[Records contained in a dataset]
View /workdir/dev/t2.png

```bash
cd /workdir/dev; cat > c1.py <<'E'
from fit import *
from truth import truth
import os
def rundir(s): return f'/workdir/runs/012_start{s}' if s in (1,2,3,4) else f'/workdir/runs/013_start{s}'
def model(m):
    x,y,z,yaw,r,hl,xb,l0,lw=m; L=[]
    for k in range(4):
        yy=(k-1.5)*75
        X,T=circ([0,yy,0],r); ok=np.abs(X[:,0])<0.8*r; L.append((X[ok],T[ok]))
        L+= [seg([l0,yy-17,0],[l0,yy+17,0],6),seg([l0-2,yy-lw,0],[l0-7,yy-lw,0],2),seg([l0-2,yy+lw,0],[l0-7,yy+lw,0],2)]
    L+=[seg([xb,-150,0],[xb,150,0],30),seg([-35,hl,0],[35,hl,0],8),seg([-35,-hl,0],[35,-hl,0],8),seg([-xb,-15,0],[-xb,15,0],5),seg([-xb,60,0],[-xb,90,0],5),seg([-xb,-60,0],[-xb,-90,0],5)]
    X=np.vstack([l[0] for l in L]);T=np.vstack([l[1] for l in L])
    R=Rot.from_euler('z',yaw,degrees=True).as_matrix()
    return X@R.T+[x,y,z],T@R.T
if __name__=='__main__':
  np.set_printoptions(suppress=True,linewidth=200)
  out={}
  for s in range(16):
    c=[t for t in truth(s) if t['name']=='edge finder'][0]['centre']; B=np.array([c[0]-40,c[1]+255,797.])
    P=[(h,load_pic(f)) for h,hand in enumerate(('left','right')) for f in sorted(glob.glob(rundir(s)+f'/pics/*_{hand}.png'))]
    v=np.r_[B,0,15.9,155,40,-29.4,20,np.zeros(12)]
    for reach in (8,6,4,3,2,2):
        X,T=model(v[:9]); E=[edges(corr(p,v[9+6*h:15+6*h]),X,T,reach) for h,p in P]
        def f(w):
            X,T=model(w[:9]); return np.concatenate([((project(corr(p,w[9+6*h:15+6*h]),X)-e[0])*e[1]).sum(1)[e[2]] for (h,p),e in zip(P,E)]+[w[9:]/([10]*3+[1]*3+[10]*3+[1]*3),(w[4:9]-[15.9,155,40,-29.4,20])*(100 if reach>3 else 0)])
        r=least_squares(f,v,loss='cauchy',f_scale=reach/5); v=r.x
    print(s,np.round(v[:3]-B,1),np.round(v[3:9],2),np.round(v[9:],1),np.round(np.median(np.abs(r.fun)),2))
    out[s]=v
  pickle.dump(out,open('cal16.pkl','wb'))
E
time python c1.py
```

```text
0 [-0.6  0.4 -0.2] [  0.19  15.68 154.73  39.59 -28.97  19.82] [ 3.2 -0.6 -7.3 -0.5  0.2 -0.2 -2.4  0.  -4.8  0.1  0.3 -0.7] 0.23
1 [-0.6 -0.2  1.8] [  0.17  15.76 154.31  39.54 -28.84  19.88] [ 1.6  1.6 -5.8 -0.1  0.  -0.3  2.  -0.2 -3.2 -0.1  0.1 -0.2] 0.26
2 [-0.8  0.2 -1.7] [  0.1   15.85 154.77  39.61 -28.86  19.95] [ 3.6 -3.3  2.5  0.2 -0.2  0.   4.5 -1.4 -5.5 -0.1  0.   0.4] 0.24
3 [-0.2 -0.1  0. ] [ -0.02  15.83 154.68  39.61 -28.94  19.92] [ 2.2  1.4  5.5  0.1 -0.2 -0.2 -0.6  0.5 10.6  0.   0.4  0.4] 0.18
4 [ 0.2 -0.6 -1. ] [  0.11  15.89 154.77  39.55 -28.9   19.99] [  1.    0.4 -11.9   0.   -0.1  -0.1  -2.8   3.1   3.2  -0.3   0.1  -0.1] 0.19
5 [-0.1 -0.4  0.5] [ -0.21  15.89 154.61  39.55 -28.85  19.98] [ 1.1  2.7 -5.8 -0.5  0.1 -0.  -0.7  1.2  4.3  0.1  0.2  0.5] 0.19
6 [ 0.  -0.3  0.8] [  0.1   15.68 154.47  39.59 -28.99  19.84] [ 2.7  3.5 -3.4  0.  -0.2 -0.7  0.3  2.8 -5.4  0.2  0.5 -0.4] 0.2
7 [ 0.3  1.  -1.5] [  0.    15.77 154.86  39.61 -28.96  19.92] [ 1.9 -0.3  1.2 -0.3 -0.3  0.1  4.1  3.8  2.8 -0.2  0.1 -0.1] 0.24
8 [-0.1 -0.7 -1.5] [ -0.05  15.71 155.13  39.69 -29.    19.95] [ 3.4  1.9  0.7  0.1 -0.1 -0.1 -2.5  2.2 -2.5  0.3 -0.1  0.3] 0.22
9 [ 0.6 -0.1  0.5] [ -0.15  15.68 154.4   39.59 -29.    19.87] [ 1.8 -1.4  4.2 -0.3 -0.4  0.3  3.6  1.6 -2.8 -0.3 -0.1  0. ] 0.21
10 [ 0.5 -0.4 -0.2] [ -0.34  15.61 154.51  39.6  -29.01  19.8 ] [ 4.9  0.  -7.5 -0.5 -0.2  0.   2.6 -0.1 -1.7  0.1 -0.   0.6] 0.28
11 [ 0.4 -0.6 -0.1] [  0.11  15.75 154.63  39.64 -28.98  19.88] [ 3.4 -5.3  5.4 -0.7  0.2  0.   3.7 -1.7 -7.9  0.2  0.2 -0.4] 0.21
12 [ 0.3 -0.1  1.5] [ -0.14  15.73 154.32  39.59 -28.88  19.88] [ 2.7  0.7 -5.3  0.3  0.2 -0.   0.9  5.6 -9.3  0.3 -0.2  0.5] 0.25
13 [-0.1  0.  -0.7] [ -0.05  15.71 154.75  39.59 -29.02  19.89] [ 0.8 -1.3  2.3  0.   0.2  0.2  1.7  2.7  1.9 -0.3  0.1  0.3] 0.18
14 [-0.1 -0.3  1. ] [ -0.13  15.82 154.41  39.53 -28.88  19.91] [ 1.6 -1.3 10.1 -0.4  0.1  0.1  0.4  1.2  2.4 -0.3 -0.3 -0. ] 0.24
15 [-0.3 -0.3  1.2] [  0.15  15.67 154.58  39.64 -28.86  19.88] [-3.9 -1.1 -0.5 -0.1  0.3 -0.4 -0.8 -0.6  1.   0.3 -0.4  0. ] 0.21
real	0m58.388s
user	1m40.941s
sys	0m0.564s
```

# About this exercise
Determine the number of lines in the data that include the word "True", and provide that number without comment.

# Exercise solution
2